Welche Erfahrungen machen Sie mit diesem Beteiligungsformat? War der Austausch konflikt- oder konsensorientiert?

Die Erarbeitung des im Jahr 2020 beschlossenen Leitbilds und Integrierten Stadtteilentwicklungskonzeptes (ISEK) wurde in Bad Godesberg von einem Begleitgremium unterstützt. Dies wird nun auch für die Umsetzungsphase des ISEK fortgeführt, das „Forum für die Innenstadt“. Haus & Grund Bad Godesberg
ist dort vertreten.

Noch ein Gremium?

Es ersetzt keine politische Entscheidung der Ratsgremien der Stadt Bonn, der Bezirksvertretung Bad Godesberg oder des Ausschusses für Beteiligung der Bürgerinnen und Bürger, sondern unterstützt die Umsetzung des ISEK durch vorbereitende Abstimmungen zu den einzelnen Maßnahmen des ISEK – insbesondere hinsichtlich der Öffentlichkeitsbeteiligung. Aber auch das lokale Wissen wird im Forum genutzt und ausgetauscht, um die Umsetzung
der ISEK-Maßnahmen zu optimieren und auf die Bad Godesberger Bedürfnisse und Besonderheiten auszurichten. Die Sitzungen waren bisher gut besucht, der Austausch durchaus konsens- und zielorientiert.

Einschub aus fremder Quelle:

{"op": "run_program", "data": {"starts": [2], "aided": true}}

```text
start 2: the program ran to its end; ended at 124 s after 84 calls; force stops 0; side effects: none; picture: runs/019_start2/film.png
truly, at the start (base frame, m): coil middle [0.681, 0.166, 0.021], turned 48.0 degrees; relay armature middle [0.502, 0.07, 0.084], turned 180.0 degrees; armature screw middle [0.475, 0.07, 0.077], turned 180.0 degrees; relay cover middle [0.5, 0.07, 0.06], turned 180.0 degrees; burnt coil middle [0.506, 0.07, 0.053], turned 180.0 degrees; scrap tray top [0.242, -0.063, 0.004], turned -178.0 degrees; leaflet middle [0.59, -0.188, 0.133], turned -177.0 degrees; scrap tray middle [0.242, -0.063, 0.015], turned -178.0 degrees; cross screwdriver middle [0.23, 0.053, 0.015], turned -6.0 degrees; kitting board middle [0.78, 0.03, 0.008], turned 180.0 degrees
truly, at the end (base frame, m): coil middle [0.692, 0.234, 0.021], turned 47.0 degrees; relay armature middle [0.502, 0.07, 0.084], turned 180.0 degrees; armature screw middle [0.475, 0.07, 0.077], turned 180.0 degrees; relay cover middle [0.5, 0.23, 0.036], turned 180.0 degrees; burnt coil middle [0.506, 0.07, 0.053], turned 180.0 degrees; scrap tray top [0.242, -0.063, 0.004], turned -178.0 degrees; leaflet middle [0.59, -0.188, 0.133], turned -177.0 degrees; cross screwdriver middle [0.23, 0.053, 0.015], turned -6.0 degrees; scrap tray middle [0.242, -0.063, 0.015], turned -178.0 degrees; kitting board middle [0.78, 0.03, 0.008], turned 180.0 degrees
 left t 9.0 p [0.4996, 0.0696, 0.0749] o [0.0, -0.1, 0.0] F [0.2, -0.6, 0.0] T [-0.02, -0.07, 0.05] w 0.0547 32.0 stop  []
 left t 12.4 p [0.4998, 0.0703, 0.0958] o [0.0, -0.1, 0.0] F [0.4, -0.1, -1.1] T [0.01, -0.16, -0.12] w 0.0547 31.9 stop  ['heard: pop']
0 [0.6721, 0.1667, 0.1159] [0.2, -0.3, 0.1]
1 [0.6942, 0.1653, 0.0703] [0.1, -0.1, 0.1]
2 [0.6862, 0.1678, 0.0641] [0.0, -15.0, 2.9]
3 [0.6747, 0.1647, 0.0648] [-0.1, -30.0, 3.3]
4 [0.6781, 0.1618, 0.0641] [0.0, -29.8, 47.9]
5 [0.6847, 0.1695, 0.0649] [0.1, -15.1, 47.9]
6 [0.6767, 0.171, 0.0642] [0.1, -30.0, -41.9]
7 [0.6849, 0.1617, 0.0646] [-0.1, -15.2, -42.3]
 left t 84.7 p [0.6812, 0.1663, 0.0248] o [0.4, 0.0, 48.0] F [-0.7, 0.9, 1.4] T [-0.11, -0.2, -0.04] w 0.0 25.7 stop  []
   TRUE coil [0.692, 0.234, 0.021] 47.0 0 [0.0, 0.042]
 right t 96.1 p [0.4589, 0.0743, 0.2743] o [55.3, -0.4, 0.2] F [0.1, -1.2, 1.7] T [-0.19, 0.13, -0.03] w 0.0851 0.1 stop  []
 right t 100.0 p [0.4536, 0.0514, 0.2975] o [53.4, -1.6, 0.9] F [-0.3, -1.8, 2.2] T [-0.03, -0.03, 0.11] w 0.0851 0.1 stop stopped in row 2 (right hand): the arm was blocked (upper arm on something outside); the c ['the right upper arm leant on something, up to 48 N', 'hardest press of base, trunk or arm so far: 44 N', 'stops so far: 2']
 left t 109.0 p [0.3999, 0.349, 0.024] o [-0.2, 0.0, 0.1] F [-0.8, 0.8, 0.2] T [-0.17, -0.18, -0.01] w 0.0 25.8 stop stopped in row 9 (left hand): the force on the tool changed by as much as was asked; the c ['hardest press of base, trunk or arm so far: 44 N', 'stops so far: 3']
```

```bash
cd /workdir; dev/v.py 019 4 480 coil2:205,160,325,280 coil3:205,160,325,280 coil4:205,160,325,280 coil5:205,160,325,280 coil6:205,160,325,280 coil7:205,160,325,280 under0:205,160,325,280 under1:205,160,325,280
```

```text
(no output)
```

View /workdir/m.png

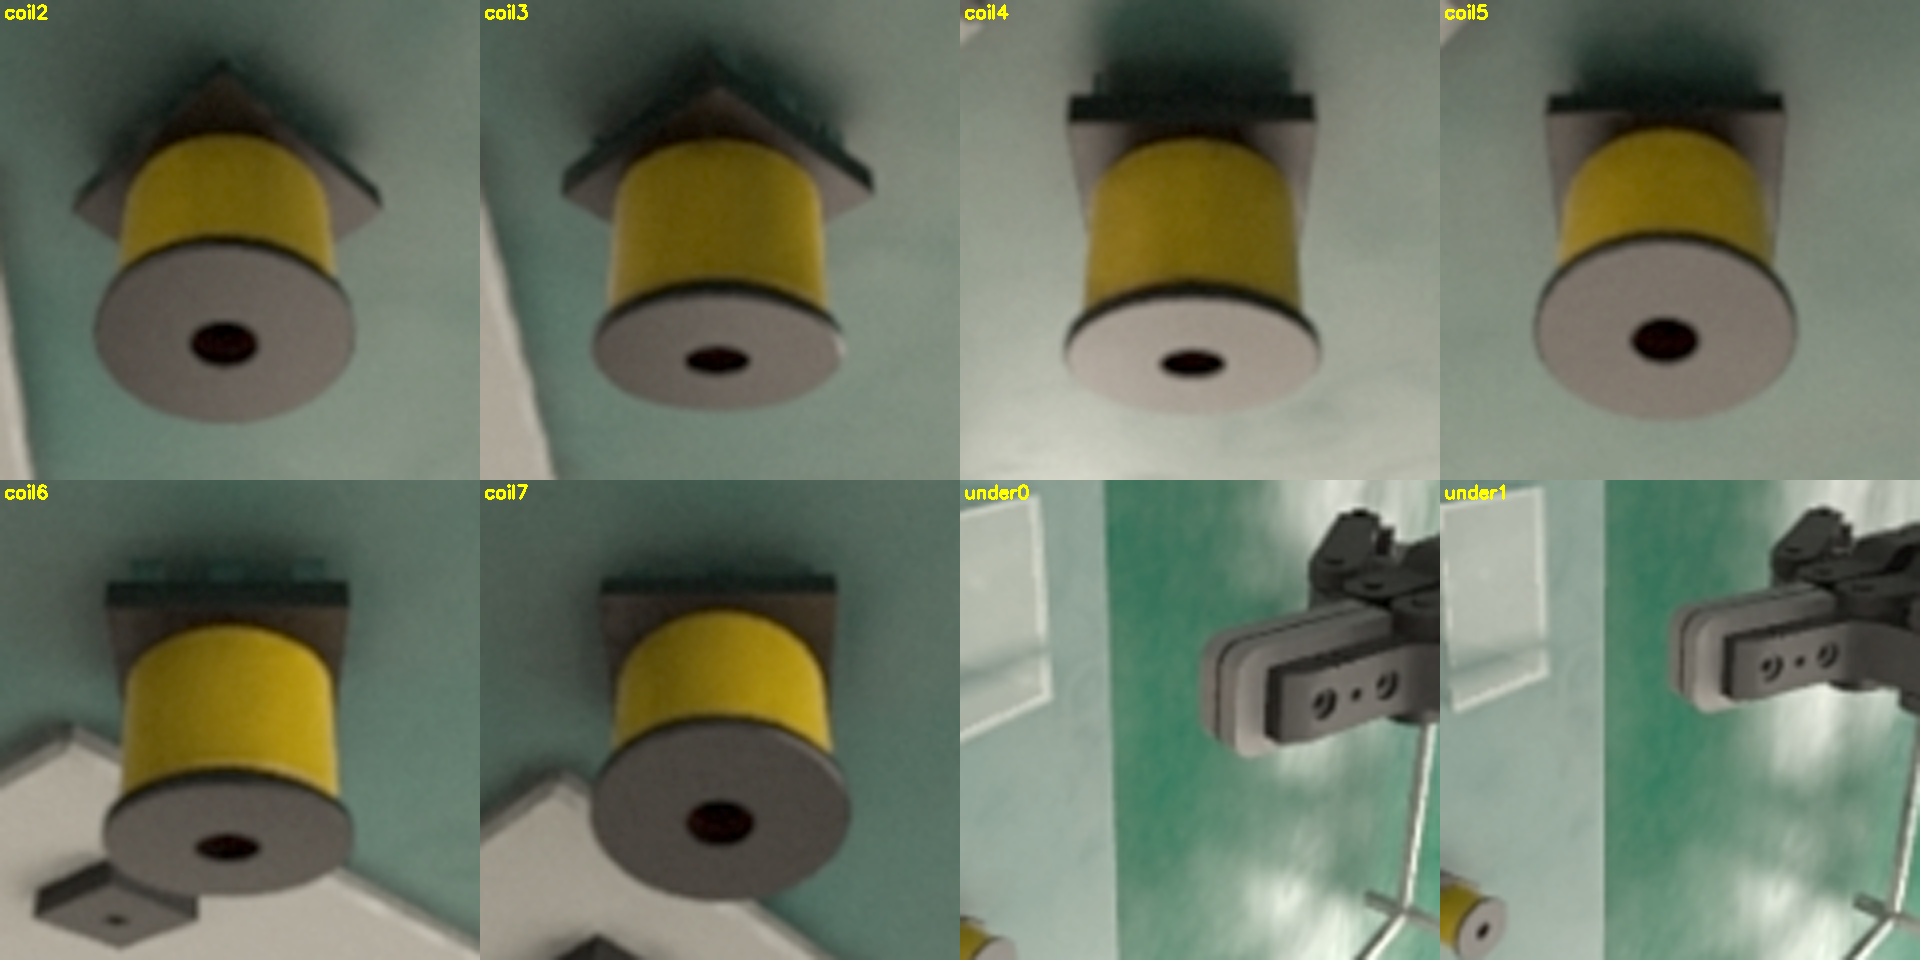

Werden die Hauseigentümer und Mieter auch direkt informiert?

Die Ansprache erfolgte bisher projektbezogen z.B. über Hauswurfsendungen, Plakataushänge und persönliche Einladungen. Unterstützt durch das inzwischen gestartete Zentrenmanagement wird die Öffentlichkeitsarbeit weiter intensiviert. Welches Haus & Grund in der nächsten Ausgabe vorstellen wird.

Frau Denny, wir danken Ihnen für das Gespräch.